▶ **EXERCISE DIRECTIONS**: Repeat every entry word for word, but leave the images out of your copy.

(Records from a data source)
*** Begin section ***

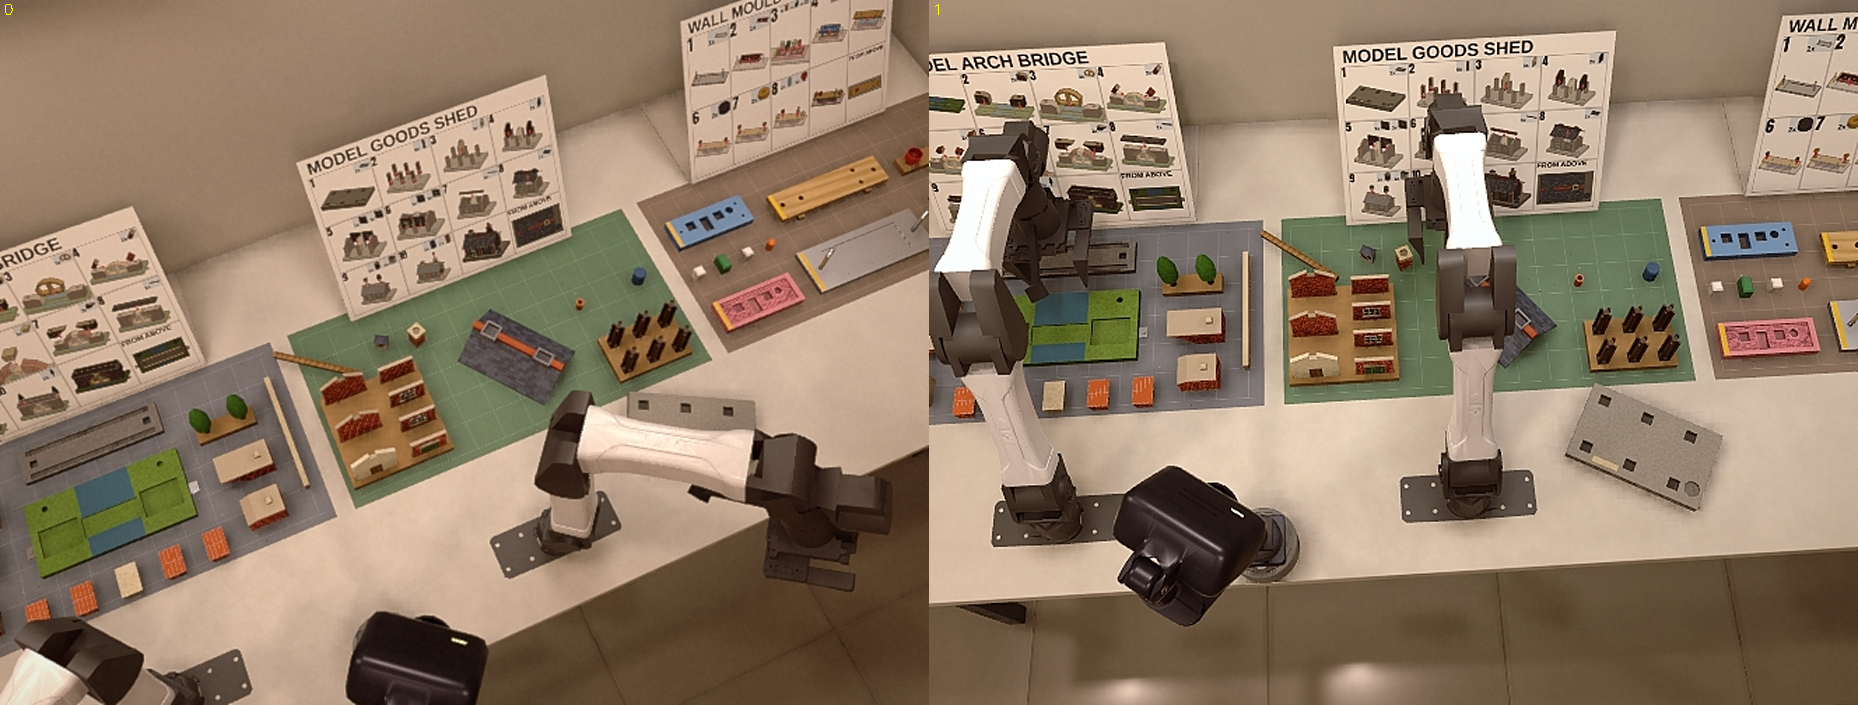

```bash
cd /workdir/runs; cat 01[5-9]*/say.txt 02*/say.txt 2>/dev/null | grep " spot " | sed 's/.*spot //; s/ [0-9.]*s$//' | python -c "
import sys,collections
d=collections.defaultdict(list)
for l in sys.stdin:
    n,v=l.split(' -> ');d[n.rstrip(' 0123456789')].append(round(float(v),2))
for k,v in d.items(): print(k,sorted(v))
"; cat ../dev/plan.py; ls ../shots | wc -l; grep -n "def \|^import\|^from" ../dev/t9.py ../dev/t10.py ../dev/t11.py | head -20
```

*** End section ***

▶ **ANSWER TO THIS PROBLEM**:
```bash
cd /workdir/runs; cat 01[5-9]*/say.txt 02*/say.txt 2>/dev/null | grep " spot " | sed 's/.*spot //; s/ [0-9.]*s$//' | python -c "
import sys,collections
d=collections.defaultdict(list)
for l in sys.stdin:
    n,v=l.split(' -> ');d[n.rstrip(' 0123456789')].append(round(float(v),2))
for k,v in d.items(): print(k,sorted(v))
"; cat ../dev/plan.py; ls ../shots | wc -l; grep -n "def \|^import\|^from" ../dev/t9.py ../dev/t10.py ../dev/t11.py | head -20
```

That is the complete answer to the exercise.